Big East Regular Season Champions Coaches vs. Cancer Classic Champions Belfast Int'l Basketball Classic Champions

NCAA tournament, Round of 32
- Conference: Big East Conference

Ranking
- Coaches: No. 12
- AP: No. 4
- Record: 28–6 (15–3 Big East)
- Head coach: Jamie Dixon (8th season);
- Assistant coaches: Pat Sandle (10th season); Brandin Knight (3rd season); Pat Skerry (1st season);
- Home arena: Petersen Events Center (Capacity: 12,508)

= 2010–11 Pittsburgh Panthers men's basketball team =

American college basketball season

The 2010–11 Pittsburgh Panthers men's basketball team represented the University of Pittsburgh in the 2010–11 NCAA Division I men's basketball season. They were led by eighth-year head coach Jamie Dixon, in his twelfth total year at the university. The team played its home games in the Petersen Events Center in Pittsburgh, Pennsylvania and were members of the Big East Conference. They finished the season 28–6, 15–3 in Big East play to capture the regular season conference championship. As the 1 seed in the 2011 Big East men's basketball tournament, they were upset by 9 seed Connecticut in their first tournament game. They received an at-large bid to the 2011 NCAA Division I men's basketball tournament as the 1 seed in the southeast region. They defeated 16 seed UNC Asheville in the first round before being upset by 8 seed Butler in the second round.

== Outlook ==
The Pittsburgh Panthers finished the 2009 season 25-9, 13-5 in Big East play and lost in the quarterfinals of the 2010 Big East men's basketball tournament. They received an at-large bid to the 2010 NCAA Division I men's basketball tournament, earning a 3 seed in the West Region. They defeated 14 seed Oakland in the first round before being upset by 6 seed and AP No. 25 Xavier in the second round. Finishing at No. 20 in the final Coaches' Poll, Pitt returned four starters and the bulk of their reserves, including 86% of its scoring and 88% of its rebounding. Pitt was ranked in the 2010-11 preseason among the top ten teams in the nation, and among the favorites to win the Big East Conference, by multiple national publications.

The Panthers conducted a preseason tour of Ireland, going undefeated in several exhibition games played against national and professional teams.

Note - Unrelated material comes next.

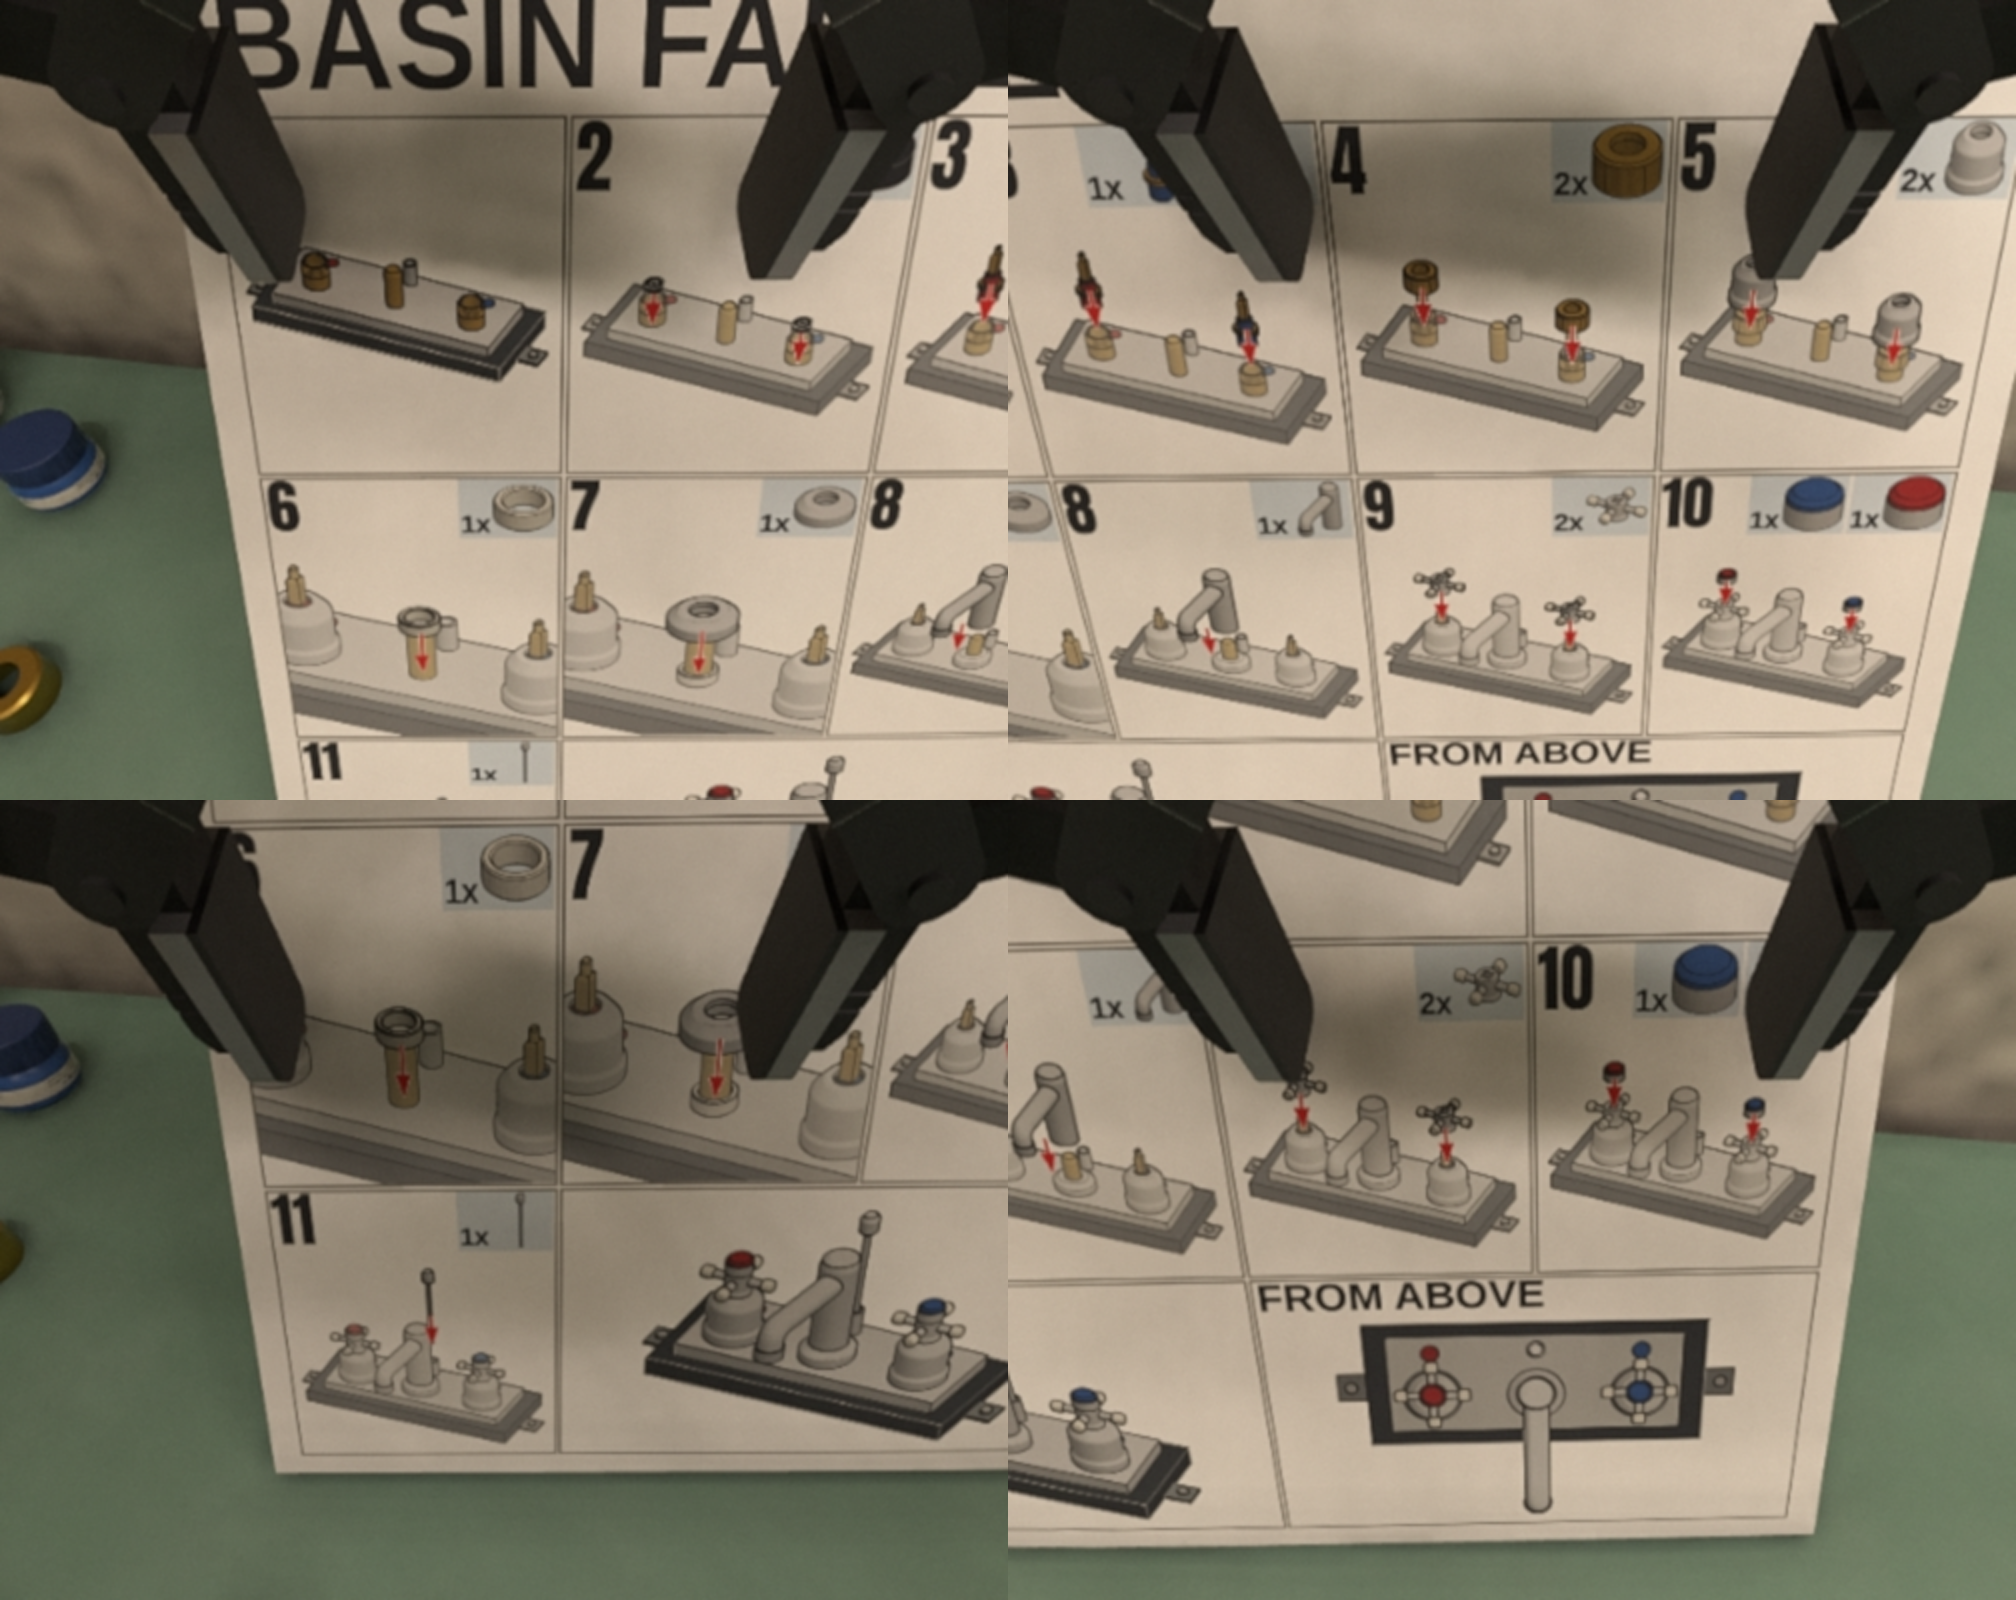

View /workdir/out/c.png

At the Big East Conference media day on October 20, Pitt was selected by a vote of the league's coaches to finish first in the Big East Conference, receiving 12 out of 15 possible first place votes. Pitt guard Ashton Gibbs received a preseason first-team all-conference selection. The Panthers were ranked fourth in the nation in the preseason USA Today Coaches' Poll and fifth in the nation in the preseason AP Poll.

==Season==

Pittsburgh finished their out-of-conference schedule 12–1, losing only to Tennessee at the Consol Energy Center, home of the Pittsburgh Penguins.

As of March 7, the Panthers were ranked third nationwide in both polls. They finished the regular season at the top of the Big East Conference, with a 15-3 record in conference play.

The Panthers earned a number one seed in the 2011 NCAA Division I men's basketball tournament, the third overall seed in the tournament.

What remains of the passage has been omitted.